Ein zwei Jahre altes Video aus Ibiza taucht auf – und stürzt Österreich kurz vor der EU-Wahl ins Chaos. Einiges über die Aufnahmen ist gesichert – vieles aber Spekulation. Ein Überblick:
Der Vorwurf: In dem Video werden möglicherweise illegale Parteispenden an die FPÖ thematisiert. Österreichs damaliger FPÖ-Chef und späterer Vizekanzler Heinz-Christian Strache stellt einer angeblichen russischen Oligarchen-Nichte bei einem Treffen auf Ibiza öffentliche Aufträge in Aussicht, sollte sie der FPÖ zum Erfolg bei den Nationalratswahlen 2017 verhelfen –etwa durch den Kauf und die Instrumentalisierung der auflagenstärksten Zeitung des Landes.

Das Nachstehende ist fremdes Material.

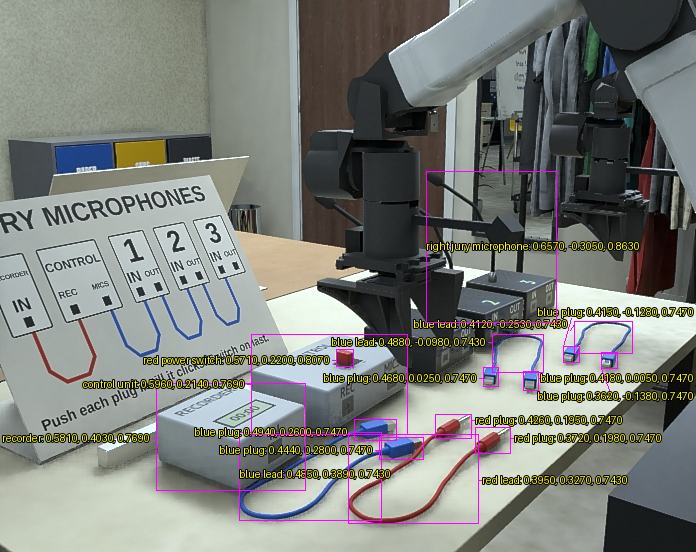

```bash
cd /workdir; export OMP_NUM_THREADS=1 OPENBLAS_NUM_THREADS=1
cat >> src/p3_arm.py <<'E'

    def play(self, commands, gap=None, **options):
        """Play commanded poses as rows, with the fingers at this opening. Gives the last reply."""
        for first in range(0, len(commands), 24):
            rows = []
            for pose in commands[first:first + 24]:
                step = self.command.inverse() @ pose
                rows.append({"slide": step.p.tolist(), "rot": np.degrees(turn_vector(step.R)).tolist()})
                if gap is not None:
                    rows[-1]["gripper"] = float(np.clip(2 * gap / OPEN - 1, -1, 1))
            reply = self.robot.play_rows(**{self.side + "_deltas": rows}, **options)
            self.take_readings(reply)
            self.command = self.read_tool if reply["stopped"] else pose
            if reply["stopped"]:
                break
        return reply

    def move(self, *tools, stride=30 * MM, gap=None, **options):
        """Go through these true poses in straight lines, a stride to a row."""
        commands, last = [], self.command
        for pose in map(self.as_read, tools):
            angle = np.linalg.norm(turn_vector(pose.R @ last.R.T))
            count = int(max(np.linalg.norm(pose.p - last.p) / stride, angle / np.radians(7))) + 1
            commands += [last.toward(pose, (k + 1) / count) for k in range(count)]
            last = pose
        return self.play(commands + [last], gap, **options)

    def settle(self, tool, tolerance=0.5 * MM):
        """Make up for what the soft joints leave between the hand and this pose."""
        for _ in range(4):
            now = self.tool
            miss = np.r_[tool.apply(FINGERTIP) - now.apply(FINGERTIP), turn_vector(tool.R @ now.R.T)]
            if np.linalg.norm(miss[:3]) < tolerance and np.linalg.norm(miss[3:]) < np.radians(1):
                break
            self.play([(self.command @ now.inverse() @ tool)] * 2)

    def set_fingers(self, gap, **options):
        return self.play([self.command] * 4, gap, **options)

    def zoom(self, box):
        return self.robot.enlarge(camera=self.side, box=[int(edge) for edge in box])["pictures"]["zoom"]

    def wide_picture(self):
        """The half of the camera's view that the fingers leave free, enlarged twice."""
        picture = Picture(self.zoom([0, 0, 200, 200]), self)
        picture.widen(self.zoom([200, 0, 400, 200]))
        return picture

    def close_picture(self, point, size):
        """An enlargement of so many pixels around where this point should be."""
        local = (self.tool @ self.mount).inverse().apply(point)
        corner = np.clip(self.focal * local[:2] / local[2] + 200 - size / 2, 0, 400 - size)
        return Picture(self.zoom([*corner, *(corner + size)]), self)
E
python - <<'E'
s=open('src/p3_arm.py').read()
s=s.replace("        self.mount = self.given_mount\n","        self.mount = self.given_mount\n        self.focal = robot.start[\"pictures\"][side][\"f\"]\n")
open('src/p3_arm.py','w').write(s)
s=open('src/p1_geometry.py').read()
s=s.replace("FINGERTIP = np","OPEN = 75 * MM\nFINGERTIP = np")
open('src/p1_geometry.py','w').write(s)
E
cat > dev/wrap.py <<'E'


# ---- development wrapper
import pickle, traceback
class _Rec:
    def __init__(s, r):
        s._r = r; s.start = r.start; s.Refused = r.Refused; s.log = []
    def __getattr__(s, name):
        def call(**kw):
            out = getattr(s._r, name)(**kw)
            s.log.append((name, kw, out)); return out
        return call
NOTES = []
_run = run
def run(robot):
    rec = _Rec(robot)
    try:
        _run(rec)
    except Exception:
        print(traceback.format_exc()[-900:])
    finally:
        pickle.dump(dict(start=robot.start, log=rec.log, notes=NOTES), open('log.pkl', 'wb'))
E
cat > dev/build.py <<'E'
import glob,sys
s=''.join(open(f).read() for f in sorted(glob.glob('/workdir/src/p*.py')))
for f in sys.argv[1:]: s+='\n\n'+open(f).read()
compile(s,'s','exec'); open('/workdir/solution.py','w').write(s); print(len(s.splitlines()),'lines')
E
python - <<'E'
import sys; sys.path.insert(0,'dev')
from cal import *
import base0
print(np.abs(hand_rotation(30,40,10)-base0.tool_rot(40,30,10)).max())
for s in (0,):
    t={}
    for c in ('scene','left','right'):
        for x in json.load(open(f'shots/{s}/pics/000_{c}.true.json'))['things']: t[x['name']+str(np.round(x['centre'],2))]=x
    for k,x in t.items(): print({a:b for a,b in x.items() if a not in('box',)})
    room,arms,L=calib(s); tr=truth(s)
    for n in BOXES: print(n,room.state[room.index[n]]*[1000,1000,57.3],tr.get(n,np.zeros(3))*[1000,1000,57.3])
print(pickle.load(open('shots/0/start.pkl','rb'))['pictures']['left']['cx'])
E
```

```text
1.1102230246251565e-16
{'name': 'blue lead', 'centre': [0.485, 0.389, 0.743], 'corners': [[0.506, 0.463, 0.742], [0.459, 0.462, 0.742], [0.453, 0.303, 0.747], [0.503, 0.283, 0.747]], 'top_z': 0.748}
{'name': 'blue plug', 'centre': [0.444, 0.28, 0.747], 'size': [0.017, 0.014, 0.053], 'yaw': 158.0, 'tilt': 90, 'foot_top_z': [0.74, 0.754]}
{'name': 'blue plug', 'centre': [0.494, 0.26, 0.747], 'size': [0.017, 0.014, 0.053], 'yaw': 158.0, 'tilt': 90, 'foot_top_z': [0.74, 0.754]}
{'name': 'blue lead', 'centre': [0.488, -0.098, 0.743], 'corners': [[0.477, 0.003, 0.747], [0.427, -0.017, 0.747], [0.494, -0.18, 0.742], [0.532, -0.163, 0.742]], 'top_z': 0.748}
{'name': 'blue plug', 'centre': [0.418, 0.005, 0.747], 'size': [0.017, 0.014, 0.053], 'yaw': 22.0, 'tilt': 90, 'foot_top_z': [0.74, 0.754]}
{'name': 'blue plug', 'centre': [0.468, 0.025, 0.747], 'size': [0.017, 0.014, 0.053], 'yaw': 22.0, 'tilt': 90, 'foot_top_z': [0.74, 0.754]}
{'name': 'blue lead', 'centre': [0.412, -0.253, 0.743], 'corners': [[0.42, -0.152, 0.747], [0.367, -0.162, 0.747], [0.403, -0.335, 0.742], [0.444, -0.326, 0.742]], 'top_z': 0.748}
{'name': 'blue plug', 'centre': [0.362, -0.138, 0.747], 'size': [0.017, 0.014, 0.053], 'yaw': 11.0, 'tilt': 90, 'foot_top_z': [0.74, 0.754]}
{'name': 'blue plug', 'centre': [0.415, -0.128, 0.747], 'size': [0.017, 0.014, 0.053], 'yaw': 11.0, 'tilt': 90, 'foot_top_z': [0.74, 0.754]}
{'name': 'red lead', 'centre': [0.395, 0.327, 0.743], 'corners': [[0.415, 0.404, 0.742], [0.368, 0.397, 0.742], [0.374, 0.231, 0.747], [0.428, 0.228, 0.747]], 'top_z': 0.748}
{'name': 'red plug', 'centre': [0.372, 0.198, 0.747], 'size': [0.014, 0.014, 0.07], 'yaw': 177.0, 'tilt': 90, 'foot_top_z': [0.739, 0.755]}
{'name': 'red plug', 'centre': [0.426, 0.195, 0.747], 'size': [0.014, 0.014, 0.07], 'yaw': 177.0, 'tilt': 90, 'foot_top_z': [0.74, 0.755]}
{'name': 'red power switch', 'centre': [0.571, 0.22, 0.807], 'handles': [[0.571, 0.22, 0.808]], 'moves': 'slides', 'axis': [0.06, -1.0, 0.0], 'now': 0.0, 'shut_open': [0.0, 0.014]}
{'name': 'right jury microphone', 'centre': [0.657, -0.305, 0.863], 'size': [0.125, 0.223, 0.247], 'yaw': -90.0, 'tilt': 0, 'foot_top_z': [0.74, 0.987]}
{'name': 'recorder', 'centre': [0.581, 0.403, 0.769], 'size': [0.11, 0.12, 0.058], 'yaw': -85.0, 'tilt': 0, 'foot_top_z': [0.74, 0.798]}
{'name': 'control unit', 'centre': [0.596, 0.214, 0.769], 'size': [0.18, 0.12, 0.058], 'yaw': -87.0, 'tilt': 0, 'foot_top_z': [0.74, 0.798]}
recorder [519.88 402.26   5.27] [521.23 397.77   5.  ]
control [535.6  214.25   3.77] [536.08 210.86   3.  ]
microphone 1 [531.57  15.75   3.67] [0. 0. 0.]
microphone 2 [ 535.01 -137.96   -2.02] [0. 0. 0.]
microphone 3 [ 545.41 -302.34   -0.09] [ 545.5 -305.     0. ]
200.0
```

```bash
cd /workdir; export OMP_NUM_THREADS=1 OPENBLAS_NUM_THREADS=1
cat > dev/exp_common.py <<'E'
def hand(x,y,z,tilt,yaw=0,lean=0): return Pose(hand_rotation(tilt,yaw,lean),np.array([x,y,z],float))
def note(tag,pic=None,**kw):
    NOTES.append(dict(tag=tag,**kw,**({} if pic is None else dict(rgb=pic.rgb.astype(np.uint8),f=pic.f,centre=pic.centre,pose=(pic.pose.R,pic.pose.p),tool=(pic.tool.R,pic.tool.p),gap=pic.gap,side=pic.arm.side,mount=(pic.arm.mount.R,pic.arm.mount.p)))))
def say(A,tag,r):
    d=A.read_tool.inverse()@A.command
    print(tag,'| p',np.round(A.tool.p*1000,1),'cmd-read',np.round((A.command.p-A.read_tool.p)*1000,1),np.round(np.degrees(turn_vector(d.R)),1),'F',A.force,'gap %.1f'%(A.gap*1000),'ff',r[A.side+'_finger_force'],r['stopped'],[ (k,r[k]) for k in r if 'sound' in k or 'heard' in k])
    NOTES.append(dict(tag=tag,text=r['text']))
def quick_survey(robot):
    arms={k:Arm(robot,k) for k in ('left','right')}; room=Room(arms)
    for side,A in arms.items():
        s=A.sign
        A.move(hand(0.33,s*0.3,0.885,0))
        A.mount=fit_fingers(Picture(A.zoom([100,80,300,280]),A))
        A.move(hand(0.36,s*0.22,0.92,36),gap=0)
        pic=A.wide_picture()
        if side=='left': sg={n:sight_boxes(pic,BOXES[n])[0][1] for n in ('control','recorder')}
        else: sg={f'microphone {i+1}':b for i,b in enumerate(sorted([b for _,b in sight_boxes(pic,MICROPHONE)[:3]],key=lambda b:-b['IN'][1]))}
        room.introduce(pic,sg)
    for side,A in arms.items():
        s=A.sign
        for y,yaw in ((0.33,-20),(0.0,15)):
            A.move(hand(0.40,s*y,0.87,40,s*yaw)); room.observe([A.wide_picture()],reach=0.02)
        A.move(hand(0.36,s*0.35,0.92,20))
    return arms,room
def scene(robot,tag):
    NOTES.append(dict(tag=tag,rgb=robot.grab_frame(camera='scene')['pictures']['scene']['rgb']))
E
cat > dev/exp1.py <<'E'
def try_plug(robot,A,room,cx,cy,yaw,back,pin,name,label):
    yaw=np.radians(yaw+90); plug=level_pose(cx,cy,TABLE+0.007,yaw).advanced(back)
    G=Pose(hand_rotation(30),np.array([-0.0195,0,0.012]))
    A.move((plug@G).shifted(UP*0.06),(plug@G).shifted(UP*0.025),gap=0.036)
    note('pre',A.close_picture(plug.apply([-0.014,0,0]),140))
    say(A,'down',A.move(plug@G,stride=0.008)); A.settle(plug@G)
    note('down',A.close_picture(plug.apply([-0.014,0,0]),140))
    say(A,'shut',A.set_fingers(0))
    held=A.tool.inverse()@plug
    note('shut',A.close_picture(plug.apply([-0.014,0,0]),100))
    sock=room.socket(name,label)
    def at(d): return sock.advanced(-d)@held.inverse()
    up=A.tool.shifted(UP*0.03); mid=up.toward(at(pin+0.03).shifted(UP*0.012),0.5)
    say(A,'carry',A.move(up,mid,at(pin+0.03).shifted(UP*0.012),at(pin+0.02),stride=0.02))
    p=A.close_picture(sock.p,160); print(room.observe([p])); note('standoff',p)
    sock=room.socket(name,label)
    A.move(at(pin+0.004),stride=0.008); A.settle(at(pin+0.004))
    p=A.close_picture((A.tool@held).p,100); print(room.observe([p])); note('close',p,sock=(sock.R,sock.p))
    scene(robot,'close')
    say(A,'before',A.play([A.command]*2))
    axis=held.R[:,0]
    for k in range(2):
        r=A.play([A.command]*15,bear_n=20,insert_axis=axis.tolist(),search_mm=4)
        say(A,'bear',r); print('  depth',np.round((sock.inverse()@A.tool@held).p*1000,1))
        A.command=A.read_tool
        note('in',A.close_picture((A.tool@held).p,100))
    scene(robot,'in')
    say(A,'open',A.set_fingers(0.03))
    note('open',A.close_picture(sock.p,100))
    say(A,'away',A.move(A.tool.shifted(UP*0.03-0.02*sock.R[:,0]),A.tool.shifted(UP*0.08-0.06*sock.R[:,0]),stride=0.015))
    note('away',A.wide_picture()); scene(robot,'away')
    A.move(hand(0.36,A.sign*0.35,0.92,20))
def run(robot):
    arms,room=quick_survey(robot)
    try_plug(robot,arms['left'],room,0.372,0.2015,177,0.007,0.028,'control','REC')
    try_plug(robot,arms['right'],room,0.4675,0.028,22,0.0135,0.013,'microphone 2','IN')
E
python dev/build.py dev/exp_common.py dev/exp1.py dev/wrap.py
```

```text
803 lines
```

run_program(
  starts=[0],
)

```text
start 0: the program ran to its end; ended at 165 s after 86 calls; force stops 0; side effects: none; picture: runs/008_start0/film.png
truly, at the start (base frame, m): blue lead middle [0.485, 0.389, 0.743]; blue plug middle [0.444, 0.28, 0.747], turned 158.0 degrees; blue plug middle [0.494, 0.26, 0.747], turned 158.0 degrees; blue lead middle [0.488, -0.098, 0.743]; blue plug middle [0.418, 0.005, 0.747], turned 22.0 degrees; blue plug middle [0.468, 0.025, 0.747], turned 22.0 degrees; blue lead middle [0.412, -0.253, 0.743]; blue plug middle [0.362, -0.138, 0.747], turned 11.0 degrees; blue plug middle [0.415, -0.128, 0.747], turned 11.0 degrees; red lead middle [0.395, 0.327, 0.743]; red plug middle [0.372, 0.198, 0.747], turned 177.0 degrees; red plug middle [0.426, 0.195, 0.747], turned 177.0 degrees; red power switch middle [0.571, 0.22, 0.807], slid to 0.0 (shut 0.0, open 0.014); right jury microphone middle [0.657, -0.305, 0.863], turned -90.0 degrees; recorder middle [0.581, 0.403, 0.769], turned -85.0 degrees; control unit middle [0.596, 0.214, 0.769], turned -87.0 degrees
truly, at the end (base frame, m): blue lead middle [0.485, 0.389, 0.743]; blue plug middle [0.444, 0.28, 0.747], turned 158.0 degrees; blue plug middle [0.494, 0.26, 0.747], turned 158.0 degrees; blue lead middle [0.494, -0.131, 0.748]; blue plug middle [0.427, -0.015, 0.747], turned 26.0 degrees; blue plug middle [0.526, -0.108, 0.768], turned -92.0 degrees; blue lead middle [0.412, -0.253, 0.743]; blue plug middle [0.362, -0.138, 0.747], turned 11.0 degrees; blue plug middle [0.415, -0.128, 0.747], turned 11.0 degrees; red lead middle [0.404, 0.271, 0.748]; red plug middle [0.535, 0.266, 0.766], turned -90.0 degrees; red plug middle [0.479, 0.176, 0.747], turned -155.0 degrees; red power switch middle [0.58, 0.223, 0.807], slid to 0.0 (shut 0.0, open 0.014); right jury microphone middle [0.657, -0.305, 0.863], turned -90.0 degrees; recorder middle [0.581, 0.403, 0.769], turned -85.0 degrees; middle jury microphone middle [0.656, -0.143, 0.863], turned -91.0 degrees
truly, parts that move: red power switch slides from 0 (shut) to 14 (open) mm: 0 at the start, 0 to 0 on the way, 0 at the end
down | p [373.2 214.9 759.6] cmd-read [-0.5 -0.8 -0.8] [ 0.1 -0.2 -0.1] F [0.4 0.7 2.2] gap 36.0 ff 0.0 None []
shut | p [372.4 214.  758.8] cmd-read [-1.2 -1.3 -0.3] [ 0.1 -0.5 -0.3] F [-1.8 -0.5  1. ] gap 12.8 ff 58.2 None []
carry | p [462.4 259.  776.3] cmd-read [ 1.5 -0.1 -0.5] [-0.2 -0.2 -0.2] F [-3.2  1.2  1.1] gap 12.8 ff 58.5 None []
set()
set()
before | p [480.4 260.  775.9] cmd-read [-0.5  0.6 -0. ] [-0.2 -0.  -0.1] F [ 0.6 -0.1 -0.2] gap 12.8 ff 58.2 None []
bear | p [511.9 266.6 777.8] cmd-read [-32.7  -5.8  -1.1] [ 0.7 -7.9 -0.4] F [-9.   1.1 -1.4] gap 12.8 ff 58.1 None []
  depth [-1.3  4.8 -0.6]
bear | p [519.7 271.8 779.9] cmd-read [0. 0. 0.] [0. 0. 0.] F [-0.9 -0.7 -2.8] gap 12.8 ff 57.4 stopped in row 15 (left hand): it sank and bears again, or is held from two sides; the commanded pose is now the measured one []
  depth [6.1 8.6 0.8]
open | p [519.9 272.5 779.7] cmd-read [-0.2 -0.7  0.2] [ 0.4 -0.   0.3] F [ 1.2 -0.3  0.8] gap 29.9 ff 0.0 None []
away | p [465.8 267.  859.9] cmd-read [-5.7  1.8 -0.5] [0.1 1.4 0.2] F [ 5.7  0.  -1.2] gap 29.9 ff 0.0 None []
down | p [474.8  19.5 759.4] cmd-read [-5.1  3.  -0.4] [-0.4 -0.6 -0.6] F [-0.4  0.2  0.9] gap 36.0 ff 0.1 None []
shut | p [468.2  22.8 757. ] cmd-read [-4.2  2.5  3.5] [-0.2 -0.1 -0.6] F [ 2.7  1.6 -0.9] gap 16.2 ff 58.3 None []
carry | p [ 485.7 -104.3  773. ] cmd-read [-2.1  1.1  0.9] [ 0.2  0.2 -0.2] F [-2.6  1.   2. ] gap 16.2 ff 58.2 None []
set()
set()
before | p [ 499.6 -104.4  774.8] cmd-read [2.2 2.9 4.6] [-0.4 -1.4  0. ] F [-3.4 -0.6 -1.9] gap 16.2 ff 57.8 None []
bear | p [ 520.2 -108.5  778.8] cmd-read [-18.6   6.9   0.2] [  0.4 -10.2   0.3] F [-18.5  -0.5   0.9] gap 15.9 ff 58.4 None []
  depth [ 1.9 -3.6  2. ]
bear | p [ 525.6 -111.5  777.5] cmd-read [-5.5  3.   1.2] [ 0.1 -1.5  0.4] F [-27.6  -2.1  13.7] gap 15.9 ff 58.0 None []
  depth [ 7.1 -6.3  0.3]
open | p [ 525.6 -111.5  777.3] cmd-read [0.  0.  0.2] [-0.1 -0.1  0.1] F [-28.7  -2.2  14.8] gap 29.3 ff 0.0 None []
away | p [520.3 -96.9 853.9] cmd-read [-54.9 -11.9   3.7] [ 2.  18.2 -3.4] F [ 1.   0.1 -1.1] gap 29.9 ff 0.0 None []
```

Die Protagonisten: Fünf Menschen sind an der Gesprächsrunde im Sommer 2017 beteiligt: Strache, der jetzt zurückgetretene FPÖ-Fraktionschef Johann Gudenus und dessen Ehefrau. Ferner zu sehen sind eine Frau, die Russisch und Englisch spricht – angeblich die Nichte eines russischen Milliardärs – sowie ein weiterer Mann, der Deutsch spricht. Seine Identität ist ebenso unbekannt wie die der angeblich reichen Russin. Gudenus, der in der Schule Russisch gelernt und nach eigenen Angaben von 1995 bis 2003 Sommerkurse an der Lomonosov-Universität in Moskau belegt hat, übersetzt. Beide Politiker haben das Treffen im Ibiza-Urlaub schriftlich eingeräumt.
Das Video: Redaktoren von «Spiegel» und «Süddeutscher Zeitung», denen das Material zugespielt wurde, stellen in ihrem Kommentar zum Video klar, dass die FPÖ-Politiker unter einem Vorwand gezielt in eine «Falle» gelockt wurden. Doch ist das Gezeigte überhaupt echt? Das Fraunhofer-Institut für Sichere Informationstechnologie bestätigte auf Twitter: «Unsere Experten für digitale Forensik haben das #strachevideo geprüft und als nicht manipuliert befunden.» Am Institut befassen sich mehr als 200 Wissenschaftler mit Fragen zu Cybersicherheit und Datenschutz. Es zählt zu den weltweit führenden Forschungseinrichtungen. Zuvor hatten schon «Spiegel» und «Süddeutscher Zeitung» betont, mehrere Experten hätten Manipulationen am Video in forensischen Gutachten ausgeschlossen.
Die Drahtzieher: Wer die Falle für Strache und Gudenus gestellt hat, ist weiterhin ungewiss. «Spiegel» und «Süddeutscher Zeitung» wollen mit Verweis auf den gesetzlich verankerten Quellenschutz für Journalisten die Urheber nicht preisgeben. Die Aktion wurde sehr professionell geplant, über Monate Vertrauen zu Gudenus aufgebaut. Mit der Miete für die Villa sowie Kosten für Flüge, Überwachung und Verwanzung ist einiges an Geld investiert worden. Über verschiedene Initiatoren der Aktion wird spekuliert – ohne dass jeweils konkret Beweise vorliegen.
Zeitpunkt des Leaks: «Spiegel» und «Süddeutsche Zeitung» beteuern, dass die Veröffentlichung des Videos am vergangenen Freitag nichts mit der bevorstehenden Wahl zum Europaparlament zu tun hat. Beide Blätter geben an, die Aufnahmen erst im Mai 2019 unabhängig voneinander erhalten zu haben. Erst nach einer Prüfung des Videos auf seine Echtheit hätten sie sich zur Veröffentlichung entschieden. Wann der Urheber das Video anderen Medien oder Personen anbot, ist nicht bekannt – genauso wenig, warum mehrere Monate seit den Aufnahmen vergingen.